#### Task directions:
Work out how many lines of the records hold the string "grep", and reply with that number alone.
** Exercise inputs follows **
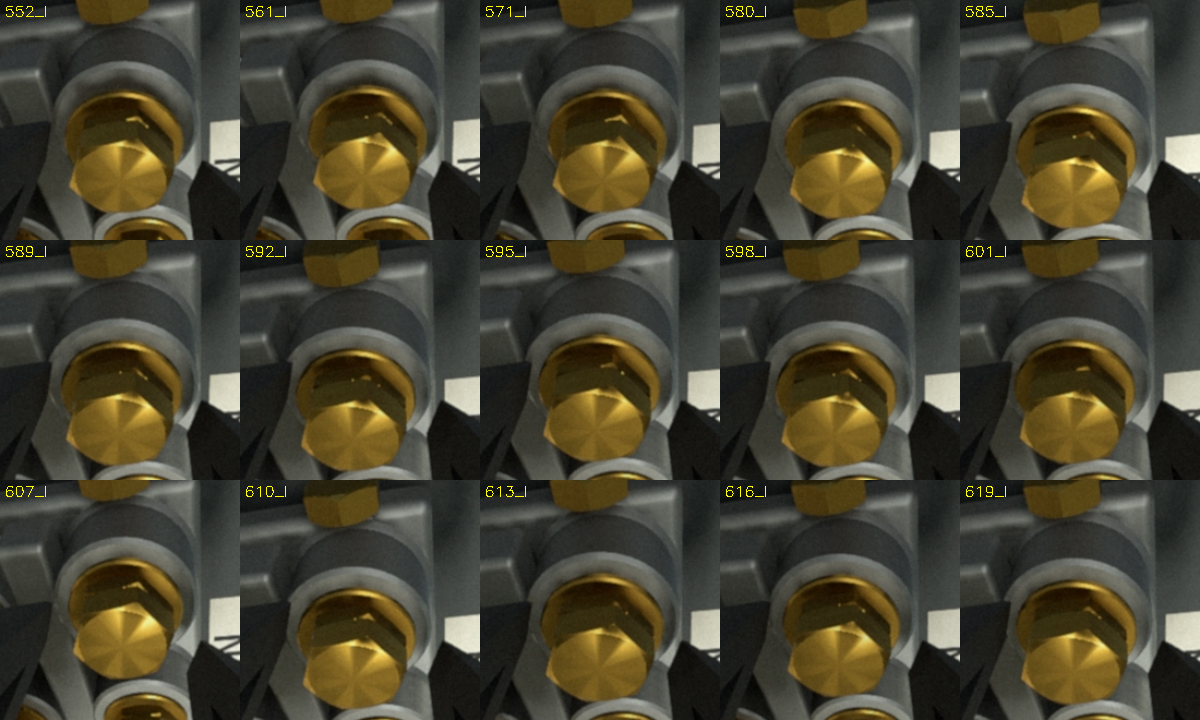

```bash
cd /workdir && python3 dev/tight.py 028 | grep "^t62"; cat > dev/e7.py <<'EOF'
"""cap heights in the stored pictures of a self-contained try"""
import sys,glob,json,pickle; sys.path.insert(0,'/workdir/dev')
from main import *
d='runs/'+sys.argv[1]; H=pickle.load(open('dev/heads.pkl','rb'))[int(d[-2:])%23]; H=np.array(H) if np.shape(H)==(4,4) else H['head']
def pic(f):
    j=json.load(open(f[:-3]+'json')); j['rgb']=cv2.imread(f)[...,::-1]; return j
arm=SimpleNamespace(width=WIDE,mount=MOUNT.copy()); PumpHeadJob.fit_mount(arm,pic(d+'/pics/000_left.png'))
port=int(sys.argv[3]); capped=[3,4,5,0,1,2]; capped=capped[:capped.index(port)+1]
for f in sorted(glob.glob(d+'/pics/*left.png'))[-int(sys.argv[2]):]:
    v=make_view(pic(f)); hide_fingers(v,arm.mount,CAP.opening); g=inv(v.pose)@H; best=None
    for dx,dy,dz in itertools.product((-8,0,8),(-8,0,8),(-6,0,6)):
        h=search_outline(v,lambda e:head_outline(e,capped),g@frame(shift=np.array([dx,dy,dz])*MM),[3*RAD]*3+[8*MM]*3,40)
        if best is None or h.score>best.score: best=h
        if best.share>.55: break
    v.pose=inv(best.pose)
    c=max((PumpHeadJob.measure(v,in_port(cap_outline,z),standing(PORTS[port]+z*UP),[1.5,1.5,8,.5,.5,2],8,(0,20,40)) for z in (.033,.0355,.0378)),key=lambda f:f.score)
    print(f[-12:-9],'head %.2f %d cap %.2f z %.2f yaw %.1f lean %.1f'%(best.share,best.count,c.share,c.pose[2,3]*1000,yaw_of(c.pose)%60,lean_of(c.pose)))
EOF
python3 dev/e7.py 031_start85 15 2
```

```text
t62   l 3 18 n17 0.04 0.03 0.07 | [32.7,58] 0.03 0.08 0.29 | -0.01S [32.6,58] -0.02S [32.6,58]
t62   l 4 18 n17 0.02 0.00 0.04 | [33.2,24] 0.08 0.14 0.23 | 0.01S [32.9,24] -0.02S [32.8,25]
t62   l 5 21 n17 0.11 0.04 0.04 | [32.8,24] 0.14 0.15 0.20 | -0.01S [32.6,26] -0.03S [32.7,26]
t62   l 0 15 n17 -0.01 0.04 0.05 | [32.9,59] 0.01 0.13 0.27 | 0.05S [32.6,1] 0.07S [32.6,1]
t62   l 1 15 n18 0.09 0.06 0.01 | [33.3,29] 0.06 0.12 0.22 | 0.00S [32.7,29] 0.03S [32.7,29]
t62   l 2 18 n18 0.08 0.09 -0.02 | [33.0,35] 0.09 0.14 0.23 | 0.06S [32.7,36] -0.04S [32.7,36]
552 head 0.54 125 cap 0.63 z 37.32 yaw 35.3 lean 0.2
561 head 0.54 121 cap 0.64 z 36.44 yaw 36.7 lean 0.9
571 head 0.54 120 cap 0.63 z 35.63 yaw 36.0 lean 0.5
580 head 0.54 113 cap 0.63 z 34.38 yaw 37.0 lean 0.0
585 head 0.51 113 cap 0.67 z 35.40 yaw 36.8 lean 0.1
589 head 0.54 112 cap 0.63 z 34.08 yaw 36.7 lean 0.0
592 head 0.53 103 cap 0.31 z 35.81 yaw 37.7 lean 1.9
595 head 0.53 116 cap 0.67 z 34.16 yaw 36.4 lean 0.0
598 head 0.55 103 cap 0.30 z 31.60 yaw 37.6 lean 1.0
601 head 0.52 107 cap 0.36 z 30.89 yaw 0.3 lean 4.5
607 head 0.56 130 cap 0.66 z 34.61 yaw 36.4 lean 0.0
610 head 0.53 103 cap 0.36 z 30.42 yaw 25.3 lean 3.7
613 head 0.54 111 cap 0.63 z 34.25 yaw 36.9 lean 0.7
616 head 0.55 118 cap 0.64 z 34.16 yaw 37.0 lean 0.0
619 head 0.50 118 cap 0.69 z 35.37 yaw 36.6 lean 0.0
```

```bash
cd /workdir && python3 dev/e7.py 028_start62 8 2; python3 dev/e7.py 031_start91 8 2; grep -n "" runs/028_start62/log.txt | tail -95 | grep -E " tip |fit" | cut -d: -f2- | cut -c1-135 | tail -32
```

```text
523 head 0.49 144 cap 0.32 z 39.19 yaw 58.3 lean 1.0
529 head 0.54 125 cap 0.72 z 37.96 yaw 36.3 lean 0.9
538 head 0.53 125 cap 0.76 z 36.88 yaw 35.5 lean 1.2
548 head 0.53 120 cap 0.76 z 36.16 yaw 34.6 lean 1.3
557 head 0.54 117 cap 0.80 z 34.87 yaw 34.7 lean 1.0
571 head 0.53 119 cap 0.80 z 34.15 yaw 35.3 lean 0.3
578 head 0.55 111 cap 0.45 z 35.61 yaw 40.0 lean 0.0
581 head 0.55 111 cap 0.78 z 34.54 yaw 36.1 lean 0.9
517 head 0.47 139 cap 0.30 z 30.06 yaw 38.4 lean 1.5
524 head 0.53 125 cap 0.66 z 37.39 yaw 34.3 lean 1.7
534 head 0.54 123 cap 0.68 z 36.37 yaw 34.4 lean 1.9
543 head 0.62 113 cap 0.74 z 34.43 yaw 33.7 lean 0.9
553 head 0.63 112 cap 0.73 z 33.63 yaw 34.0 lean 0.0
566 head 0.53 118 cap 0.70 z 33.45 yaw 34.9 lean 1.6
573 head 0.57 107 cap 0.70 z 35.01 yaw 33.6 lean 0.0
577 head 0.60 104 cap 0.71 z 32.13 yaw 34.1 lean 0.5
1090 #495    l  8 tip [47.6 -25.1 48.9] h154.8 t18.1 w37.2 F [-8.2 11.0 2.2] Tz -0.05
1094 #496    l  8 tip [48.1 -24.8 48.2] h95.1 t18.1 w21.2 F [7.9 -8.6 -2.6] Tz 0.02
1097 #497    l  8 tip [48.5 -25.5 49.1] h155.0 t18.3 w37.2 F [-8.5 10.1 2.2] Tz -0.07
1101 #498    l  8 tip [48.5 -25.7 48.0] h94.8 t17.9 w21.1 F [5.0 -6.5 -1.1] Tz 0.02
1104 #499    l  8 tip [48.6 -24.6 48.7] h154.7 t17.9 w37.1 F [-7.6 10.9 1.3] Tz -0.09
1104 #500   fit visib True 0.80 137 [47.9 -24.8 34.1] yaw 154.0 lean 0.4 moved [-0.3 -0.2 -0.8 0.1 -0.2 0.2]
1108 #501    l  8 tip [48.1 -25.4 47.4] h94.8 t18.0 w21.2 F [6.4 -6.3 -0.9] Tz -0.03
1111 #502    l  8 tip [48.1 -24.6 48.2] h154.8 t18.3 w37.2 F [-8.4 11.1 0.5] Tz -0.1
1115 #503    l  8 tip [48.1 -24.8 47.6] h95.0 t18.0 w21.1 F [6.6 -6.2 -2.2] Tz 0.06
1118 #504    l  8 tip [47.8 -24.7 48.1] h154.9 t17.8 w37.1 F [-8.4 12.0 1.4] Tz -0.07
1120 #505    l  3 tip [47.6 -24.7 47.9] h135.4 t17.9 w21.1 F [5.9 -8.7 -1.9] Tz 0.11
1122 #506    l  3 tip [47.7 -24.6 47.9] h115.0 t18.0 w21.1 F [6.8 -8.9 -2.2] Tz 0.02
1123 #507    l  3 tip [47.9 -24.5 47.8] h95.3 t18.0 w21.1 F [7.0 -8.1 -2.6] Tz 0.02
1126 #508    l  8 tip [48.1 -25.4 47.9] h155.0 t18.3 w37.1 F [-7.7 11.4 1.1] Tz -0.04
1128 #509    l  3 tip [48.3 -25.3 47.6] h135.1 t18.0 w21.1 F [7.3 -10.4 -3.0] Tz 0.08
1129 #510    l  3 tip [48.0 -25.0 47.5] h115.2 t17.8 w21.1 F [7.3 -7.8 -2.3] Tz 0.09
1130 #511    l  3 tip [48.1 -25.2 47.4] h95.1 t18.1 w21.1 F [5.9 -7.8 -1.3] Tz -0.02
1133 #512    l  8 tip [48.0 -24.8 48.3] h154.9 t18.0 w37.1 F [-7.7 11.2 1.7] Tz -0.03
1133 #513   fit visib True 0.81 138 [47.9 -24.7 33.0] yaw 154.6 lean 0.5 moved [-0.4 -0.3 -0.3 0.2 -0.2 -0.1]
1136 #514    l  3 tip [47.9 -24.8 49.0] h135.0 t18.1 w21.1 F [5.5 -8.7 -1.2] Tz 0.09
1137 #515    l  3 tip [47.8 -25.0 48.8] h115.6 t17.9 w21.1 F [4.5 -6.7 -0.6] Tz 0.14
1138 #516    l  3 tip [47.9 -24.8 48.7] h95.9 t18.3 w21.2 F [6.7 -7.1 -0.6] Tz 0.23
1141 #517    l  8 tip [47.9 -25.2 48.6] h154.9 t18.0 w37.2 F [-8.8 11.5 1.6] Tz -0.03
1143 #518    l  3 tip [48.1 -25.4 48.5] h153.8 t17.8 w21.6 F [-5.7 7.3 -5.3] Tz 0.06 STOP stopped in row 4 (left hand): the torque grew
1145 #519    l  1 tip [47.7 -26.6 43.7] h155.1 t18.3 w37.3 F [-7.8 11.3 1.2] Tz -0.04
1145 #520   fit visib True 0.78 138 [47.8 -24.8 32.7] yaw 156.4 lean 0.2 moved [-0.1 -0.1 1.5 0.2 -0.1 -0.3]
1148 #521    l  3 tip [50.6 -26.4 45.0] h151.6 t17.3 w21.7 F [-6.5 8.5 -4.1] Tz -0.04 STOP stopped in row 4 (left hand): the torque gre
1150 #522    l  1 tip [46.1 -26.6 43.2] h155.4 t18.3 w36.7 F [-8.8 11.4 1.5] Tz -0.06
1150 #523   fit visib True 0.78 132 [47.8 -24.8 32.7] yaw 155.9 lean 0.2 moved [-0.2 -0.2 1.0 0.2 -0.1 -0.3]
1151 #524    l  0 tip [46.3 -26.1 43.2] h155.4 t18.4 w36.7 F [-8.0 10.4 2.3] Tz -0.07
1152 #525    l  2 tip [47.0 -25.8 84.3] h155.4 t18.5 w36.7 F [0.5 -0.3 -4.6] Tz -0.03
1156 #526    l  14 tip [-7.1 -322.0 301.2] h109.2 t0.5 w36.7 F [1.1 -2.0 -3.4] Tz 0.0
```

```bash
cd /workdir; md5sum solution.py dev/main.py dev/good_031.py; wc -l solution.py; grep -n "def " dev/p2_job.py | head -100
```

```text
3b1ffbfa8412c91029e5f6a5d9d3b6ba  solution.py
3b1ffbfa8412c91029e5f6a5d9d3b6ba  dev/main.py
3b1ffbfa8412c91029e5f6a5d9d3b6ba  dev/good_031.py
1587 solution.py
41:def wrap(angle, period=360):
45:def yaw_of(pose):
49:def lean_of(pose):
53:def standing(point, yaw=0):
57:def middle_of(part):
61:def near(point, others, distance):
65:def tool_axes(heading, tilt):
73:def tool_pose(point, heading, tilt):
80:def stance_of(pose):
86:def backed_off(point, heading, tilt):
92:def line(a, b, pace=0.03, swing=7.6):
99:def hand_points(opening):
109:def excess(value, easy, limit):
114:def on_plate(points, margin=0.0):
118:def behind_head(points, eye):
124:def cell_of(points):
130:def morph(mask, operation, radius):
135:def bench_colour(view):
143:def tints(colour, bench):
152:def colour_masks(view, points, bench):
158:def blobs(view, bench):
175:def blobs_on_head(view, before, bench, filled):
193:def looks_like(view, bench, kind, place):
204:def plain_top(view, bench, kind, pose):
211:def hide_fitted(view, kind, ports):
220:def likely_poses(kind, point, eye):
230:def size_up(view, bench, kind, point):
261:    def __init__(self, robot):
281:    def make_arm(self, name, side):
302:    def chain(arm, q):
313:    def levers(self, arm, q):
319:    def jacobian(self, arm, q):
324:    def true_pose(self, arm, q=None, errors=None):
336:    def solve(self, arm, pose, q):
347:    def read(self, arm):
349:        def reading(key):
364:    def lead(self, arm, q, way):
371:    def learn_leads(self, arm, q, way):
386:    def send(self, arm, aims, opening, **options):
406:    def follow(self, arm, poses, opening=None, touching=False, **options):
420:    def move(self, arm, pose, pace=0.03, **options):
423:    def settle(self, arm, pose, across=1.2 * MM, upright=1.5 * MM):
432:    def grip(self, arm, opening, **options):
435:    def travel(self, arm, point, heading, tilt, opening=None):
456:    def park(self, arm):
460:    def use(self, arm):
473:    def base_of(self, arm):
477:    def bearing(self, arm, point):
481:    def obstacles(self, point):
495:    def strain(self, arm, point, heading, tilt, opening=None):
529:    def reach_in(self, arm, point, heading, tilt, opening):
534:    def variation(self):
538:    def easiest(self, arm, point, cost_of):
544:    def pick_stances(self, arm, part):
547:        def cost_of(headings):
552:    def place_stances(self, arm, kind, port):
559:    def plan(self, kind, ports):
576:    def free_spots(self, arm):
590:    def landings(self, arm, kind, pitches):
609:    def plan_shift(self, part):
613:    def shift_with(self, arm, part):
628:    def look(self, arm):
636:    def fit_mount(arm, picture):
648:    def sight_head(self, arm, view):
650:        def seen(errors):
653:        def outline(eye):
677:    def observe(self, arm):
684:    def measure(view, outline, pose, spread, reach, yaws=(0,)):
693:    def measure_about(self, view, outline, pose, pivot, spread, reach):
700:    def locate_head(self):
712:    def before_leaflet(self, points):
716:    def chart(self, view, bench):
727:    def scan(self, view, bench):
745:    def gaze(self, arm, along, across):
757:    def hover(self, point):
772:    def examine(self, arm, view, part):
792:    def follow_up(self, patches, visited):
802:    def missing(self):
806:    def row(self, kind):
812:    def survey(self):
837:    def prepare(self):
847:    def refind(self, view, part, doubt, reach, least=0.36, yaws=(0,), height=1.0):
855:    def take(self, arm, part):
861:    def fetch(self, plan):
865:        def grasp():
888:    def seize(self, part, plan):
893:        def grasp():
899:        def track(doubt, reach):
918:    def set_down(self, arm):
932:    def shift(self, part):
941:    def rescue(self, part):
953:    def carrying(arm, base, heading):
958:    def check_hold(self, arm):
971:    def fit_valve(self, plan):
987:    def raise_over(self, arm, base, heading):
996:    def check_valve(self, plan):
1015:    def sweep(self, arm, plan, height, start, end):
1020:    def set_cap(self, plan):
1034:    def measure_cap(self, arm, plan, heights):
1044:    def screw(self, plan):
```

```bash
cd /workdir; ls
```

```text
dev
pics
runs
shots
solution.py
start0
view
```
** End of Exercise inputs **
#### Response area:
3